3 December 2018
DETAILS
Hanwha Total Petrochemical,
a 50/50 joint venture between Total and Hanwha,
will invest nearly $500 million to further expand
its Daesan
integrated refining and petrochemical complex
in South Korea.
The planned investment will increase
polypropylene capacity by close to 60%
to 1.1 million tonnes per year by the end of 2020.
The ethylene capacity will simultaneously
increase by 10% to 1.5 million tonnes.
This project complements the ongoing investments
totaling $750 million
* to increase the complex's ethylene production capacity
by 30% to 1.4 million tonnes per year
by mid-2019 and
* to expand polyethylene production capacity
by 50% to 1.1 million tonnes by end-2019.
All these investments are designed
to take advantage of
competitively priced propane feedstock,
which is abundantly available due to
the shale gas revolution in the United States.
With this new investment, Daesan will be
in a position to capture margins
across the propylene-polypropylene value chain,
as it already does
in the ethylene-polyethylene value chain.

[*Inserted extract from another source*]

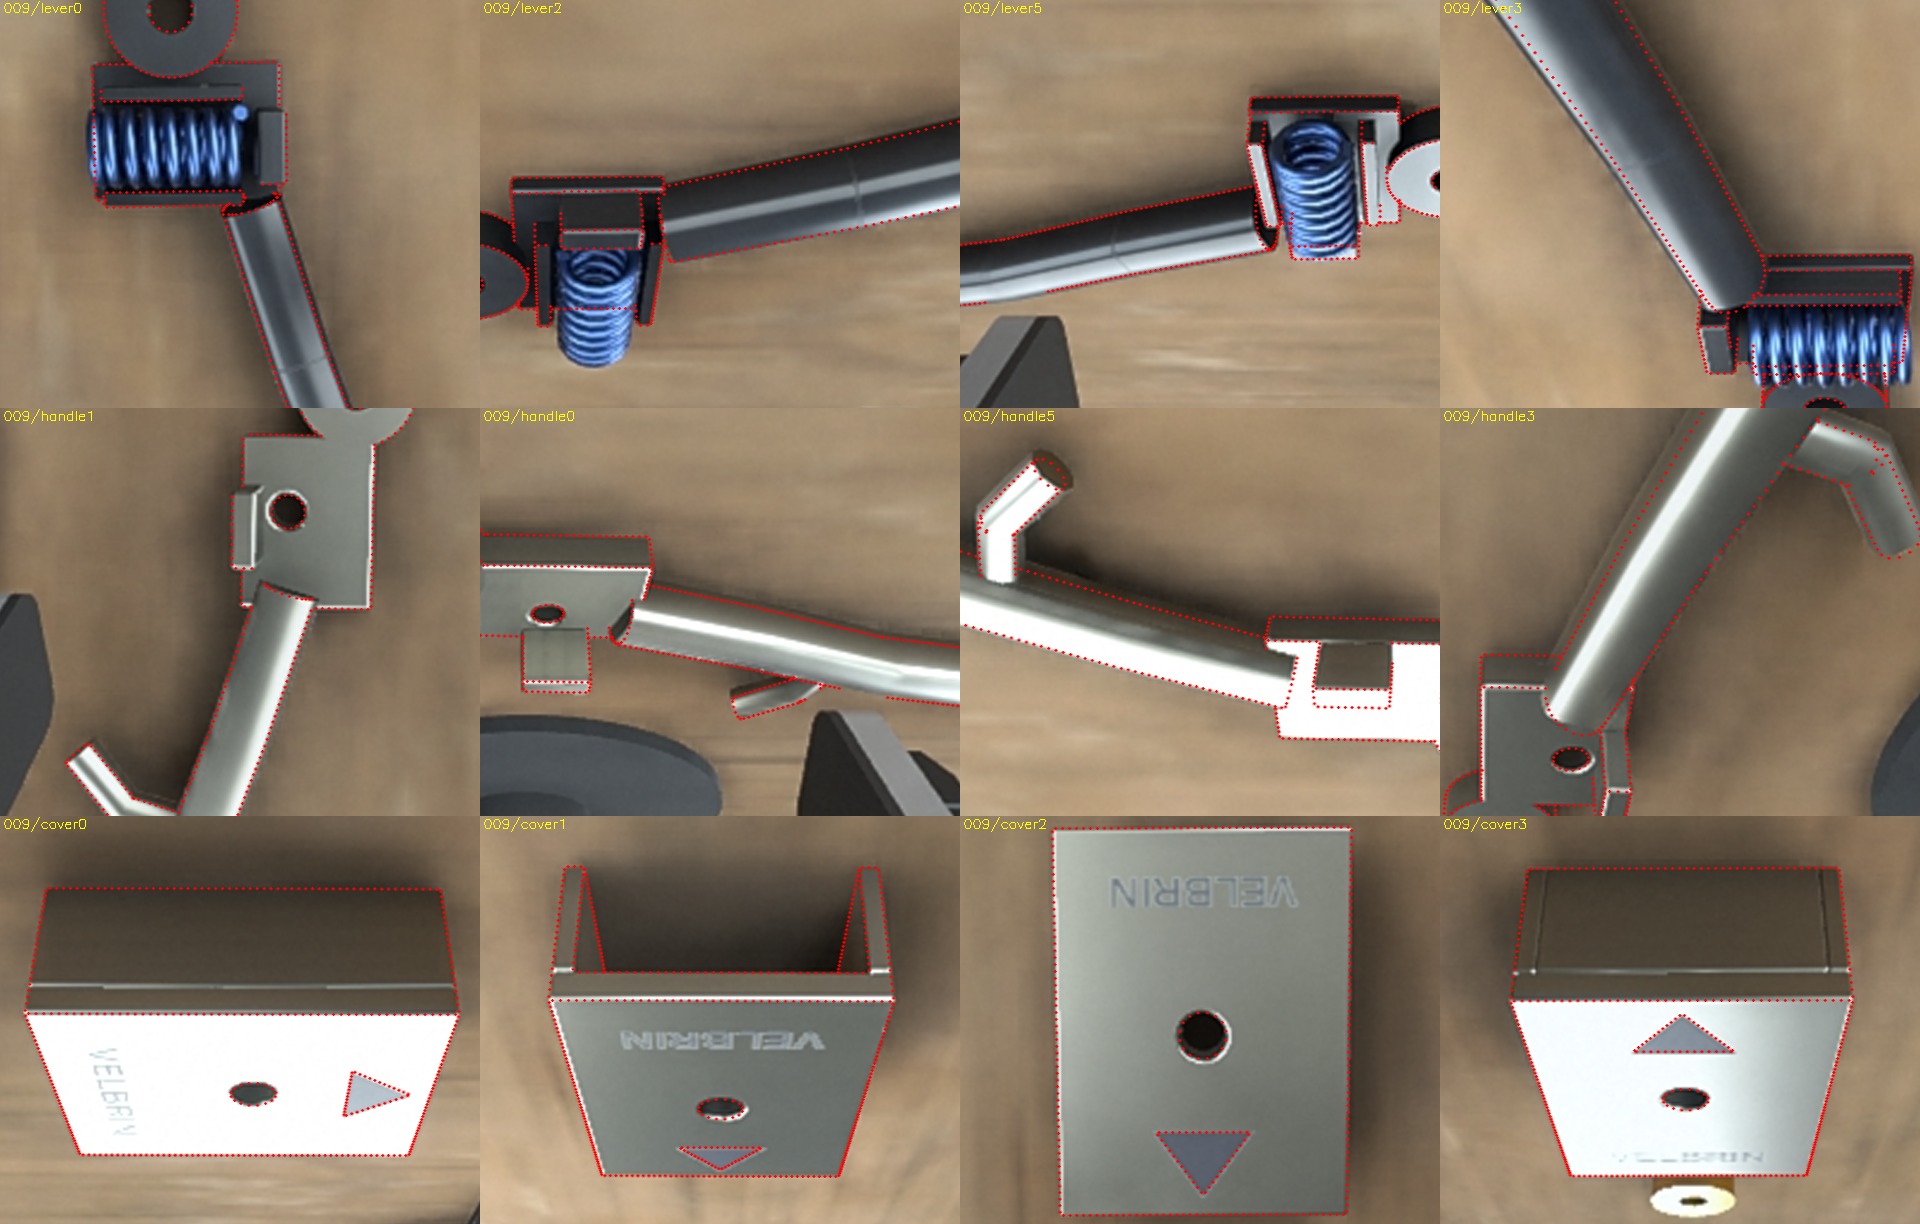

The additional production of high-value-added polymers
will allow the complex to meet local demand
and supply the fast-growing Asian market.
Bernard Pinatel,
President, Refining & Chemicals at Total
"This new investment in Daesan is fully in line
with our strategy of growth in petrochemicals
to meet global demand, focusing investments
on our world-class facilities and
leveraging competitively priced feedstock.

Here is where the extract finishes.